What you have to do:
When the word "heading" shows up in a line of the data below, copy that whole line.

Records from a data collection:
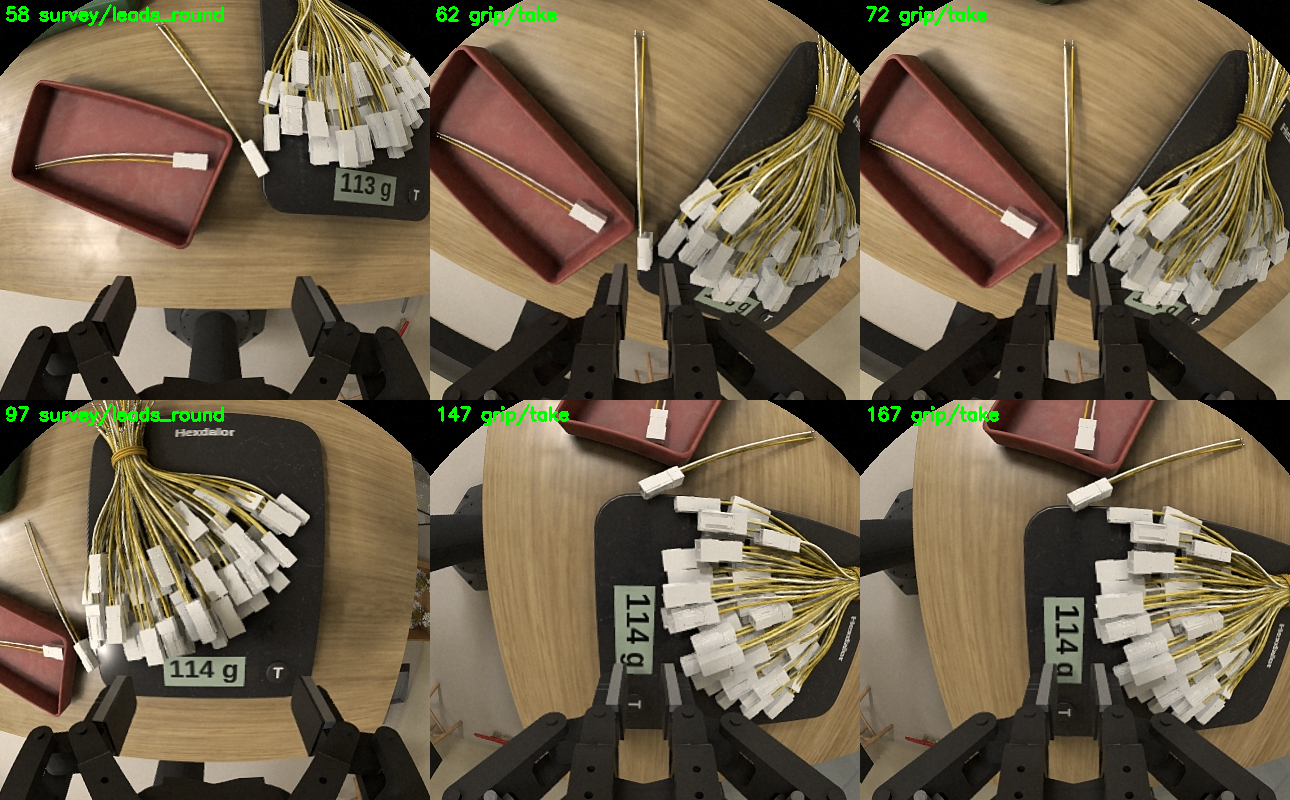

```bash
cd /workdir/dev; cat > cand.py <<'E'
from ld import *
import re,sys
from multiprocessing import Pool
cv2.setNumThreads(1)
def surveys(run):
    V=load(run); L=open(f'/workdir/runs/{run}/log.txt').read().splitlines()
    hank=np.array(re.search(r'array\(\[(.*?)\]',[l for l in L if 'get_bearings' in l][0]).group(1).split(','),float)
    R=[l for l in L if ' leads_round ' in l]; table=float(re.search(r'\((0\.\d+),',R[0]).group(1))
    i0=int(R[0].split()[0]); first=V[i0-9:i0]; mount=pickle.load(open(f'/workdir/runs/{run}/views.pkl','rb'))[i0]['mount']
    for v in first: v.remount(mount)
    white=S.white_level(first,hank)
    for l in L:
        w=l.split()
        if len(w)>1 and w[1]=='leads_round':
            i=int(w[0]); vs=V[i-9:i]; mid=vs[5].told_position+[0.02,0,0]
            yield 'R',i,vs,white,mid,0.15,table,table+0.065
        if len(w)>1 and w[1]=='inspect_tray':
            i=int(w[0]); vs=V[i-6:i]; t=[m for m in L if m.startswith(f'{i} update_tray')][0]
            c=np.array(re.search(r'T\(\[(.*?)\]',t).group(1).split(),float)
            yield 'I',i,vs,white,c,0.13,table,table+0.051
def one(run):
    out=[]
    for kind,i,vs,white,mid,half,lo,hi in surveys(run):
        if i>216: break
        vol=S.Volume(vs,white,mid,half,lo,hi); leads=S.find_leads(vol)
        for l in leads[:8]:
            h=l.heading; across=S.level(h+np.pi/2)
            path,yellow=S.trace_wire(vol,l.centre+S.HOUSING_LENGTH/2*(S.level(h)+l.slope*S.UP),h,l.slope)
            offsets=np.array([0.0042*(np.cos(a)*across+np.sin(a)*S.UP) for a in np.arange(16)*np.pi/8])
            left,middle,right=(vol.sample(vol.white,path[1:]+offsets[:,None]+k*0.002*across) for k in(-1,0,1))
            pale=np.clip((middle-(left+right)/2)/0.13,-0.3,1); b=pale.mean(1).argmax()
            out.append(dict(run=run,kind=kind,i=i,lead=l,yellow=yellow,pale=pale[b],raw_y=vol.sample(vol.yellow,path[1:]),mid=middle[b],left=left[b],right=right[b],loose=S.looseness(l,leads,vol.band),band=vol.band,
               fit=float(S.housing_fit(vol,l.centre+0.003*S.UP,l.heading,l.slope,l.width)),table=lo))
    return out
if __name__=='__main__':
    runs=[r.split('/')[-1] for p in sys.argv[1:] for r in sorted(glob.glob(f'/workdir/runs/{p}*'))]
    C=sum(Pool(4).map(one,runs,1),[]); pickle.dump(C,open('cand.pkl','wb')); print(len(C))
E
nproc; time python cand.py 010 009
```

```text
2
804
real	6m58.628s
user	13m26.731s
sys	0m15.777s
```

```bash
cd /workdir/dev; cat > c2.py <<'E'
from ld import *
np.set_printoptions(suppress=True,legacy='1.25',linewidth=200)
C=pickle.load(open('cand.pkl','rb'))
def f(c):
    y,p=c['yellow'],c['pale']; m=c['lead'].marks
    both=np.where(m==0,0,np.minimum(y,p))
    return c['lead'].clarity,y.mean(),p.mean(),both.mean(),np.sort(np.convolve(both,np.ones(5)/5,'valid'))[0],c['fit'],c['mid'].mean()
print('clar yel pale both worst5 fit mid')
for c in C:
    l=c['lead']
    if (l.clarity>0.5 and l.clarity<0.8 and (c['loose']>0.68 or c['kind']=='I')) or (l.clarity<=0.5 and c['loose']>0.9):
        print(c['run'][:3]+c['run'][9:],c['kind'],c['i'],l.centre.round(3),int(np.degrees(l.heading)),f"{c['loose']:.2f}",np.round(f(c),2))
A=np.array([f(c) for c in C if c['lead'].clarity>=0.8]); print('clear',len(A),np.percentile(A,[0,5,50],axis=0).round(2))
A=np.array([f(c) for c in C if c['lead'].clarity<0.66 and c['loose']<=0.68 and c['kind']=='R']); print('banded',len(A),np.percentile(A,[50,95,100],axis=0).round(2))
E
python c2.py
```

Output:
            h=l.heading; across=S.level(h+np.pi/2)
               fit=float(S.housing_fit(vol,l.centre+0.003*S.UP,l.heading,l.slope,l.width)),table=lo))
        print(c['run'][:3]+c['run'][9:],c['kind'],c['i'],l.centre.round(3),int(np.degrees(l.heading)),f"{c['loose']:.2f}",np.round(f(c),2))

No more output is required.